For more break-up advice, act now and purchase Troi’s helpful handbook, “Breaking Up Is Not Hard To Do, But Staying Together Sure Is,” and receive tips on the latest break-up technologies, including via instant messenger, text message, and even by cleverly downloading a break-up song onto his iPod! Breaking up has never been so easy!

–Troi out

2 Responses

  1. Rich Says:

    there’s a way around all this awkwardness. Run screaming at the first sign of a relationship, then you never have to worry about dividing up friends. . .

  2. theron Says:

    I agree with Rich, except for maybe the run screaming part, that is very dangerous, it is almost like walking and chewing bubble gum and besides a person can run much faster and longer if they use a proper breathing technique.

    Also I find it easier to retain ex’s friends if I don’t refer to them as Minions.
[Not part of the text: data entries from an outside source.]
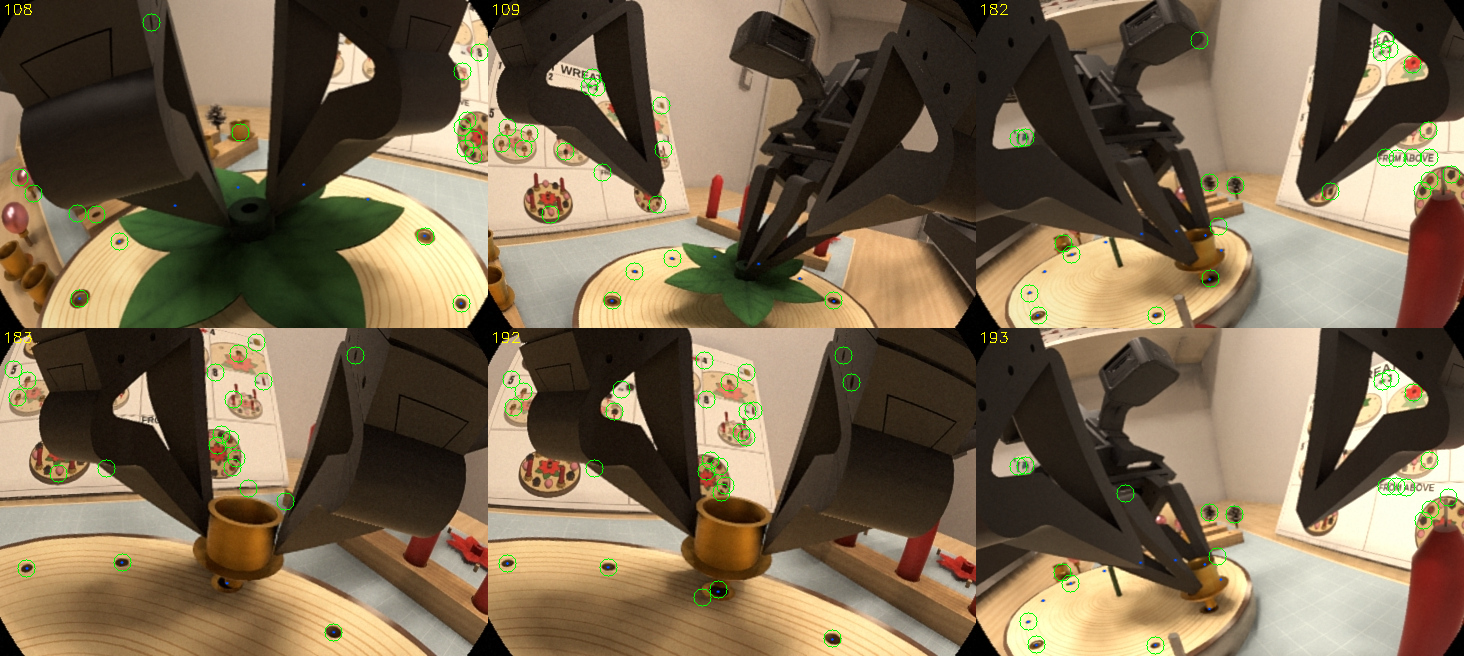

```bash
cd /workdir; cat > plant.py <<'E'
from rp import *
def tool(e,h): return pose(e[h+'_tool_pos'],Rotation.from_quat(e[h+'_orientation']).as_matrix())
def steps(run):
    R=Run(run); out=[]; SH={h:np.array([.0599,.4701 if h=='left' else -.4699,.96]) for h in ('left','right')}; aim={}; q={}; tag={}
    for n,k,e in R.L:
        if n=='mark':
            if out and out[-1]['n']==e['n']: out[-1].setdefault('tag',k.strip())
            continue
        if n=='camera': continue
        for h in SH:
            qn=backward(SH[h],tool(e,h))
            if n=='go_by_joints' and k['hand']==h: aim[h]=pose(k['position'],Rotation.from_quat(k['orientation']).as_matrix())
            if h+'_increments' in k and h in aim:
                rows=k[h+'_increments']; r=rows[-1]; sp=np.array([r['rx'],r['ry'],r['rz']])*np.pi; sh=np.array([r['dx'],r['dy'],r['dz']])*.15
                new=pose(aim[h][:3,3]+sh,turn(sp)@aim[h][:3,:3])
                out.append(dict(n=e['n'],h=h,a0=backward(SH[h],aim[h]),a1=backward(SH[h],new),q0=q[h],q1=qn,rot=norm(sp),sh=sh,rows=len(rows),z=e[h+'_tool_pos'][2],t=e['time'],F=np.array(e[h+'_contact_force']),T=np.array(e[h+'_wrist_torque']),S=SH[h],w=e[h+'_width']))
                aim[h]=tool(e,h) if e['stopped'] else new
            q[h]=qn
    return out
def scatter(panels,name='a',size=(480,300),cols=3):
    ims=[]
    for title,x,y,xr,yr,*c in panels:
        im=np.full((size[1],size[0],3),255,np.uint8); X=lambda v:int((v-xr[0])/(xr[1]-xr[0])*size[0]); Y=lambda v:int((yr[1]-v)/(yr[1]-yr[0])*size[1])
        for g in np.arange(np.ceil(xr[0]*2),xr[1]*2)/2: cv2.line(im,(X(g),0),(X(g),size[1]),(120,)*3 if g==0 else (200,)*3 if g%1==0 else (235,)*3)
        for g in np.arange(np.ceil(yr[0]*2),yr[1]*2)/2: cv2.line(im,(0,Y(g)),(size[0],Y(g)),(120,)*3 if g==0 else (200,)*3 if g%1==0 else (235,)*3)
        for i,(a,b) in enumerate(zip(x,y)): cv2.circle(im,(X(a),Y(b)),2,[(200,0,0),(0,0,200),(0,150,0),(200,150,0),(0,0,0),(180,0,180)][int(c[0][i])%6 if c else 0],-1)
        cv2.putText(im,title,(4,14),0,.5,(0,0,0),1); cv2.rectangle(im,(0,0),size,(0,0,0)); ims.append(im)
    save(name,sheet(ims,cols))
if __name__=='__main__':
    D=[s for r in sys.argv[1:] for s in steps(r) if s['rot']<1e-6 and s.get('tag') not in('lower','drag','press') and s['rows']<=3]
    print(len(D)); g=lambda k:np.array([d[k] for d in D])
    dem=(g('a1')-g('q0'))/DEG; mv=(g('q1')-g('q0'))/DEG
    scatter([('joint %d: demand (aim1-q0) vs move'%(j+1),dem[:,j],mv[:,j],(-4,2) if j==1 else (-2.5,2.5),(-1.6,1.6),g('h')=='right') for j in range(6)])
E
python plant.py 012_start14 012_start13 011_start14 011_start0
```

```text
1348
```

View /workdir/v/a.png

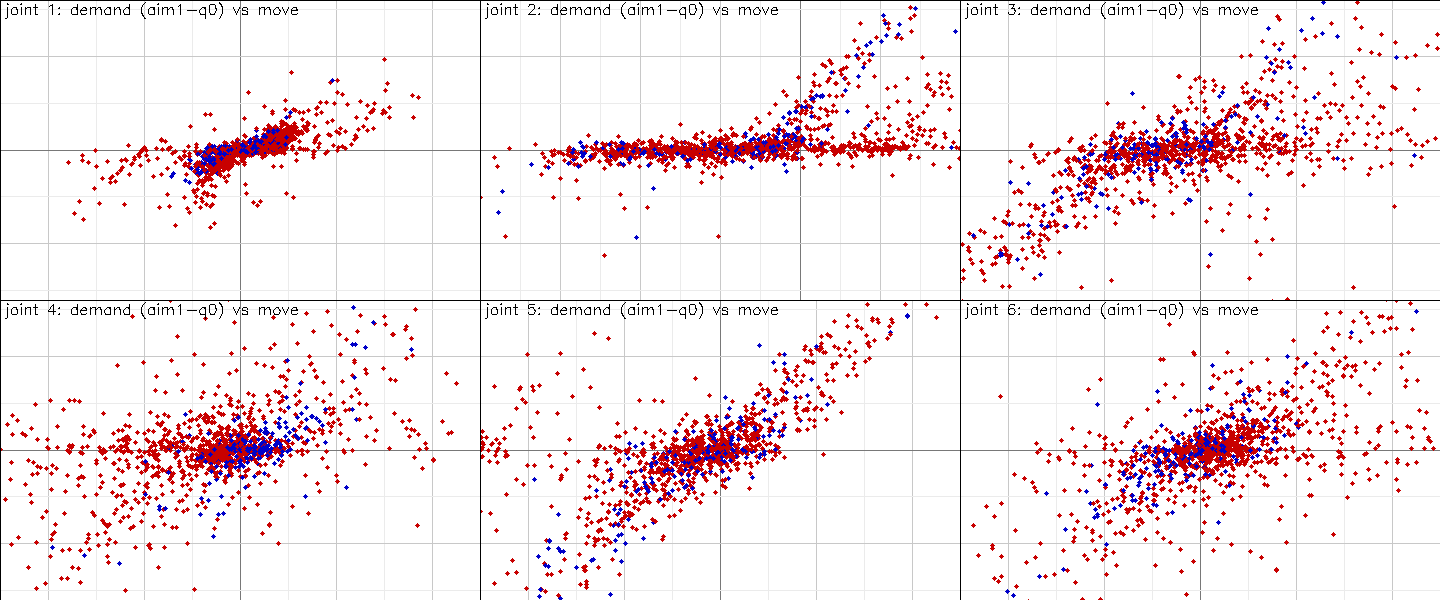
    I sometimes find it fun to play the secret friends game. In this game you remain friends with the ex’s friends, but you don’t let the ex know. Inevitably you will be caught together, because it is a small world, but to fix this you simply have to say, “We just happened to run into each other.” This statement adds a fun part to this game, because it is a true statement if every time you and an ex’s friend get together you start the meet off, not by saying “hello”, but by literally running into each other.